Com o PRD-011, teremos uma separação muito importante:

AGENT

┌─────────┴─────────┐
│ │
Business World UI World
│ │
Capabilities Semantic UI
│ │
└─────────┬─────────┘

Agent Runtime

O agente passa a compreender simultaneamente:

o que o sistema pode fazer
+
onde o usuário está
+
qual entidade está selecionada
+
qual parte da interface está em foco
+
quais ações estão disponíveis
+
qual conhecimento explica aquela parte da interface

Isso fecha a integração entre agente, aplicação React, conhecimento, APIs e experiência visual.


PRD-012 — Agentic Task Memory & Operational Learning

O próximo estágio deverá tratar de uma questão diferente: como o agente aprende com a operação sem transformar cada conversa em treinamento do modelo.
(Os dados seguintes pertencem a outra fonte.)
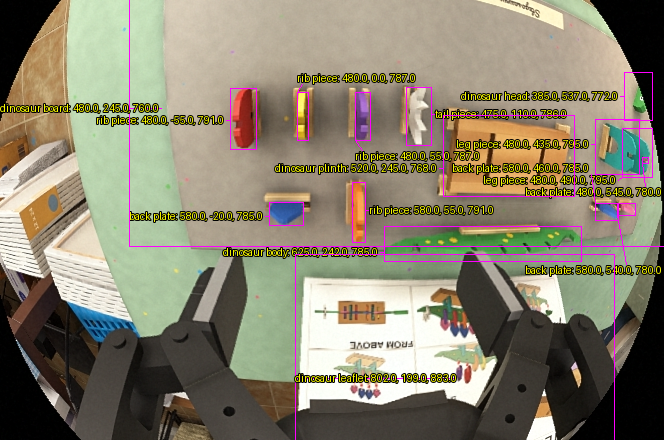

O PRD-012 deverá definir uma camada de memória operacional e aprendizado baseado em evidências, capaz de registrar:

o que o usuário pediu

o que o agente interpretou

o que foi executado

o que deu errado

o que o usuário corrigiu

qual foi o resultado final

O objetivo não será “treinar a IA automaticamente”, mas criar um mecanismo controlado para descobrir padrões como:

  • intents frequentemente ambíguas;
  • capabilities frequentemente confundidas;
  • referências que exigem esclarecimento;
  • comandos que os usuários corrigem repetidamente;
  • fluxos que deveriam virar novas capabilities;
  • documentação que não está suficientemente clara;
  • componentes da UI que precisam de melhor semanticização;
  • operações que geram frequentemente falhas;
  • pontos onde o agente está recorrendo ao LLM quando poderia existir uma resolução determinística.

Isso permitirá que o próprio sistema gere evidências para evolução da plataforma, sem permitir que o agente altere automaticamente suas próprias regras de segurança, capabilities ou políticas.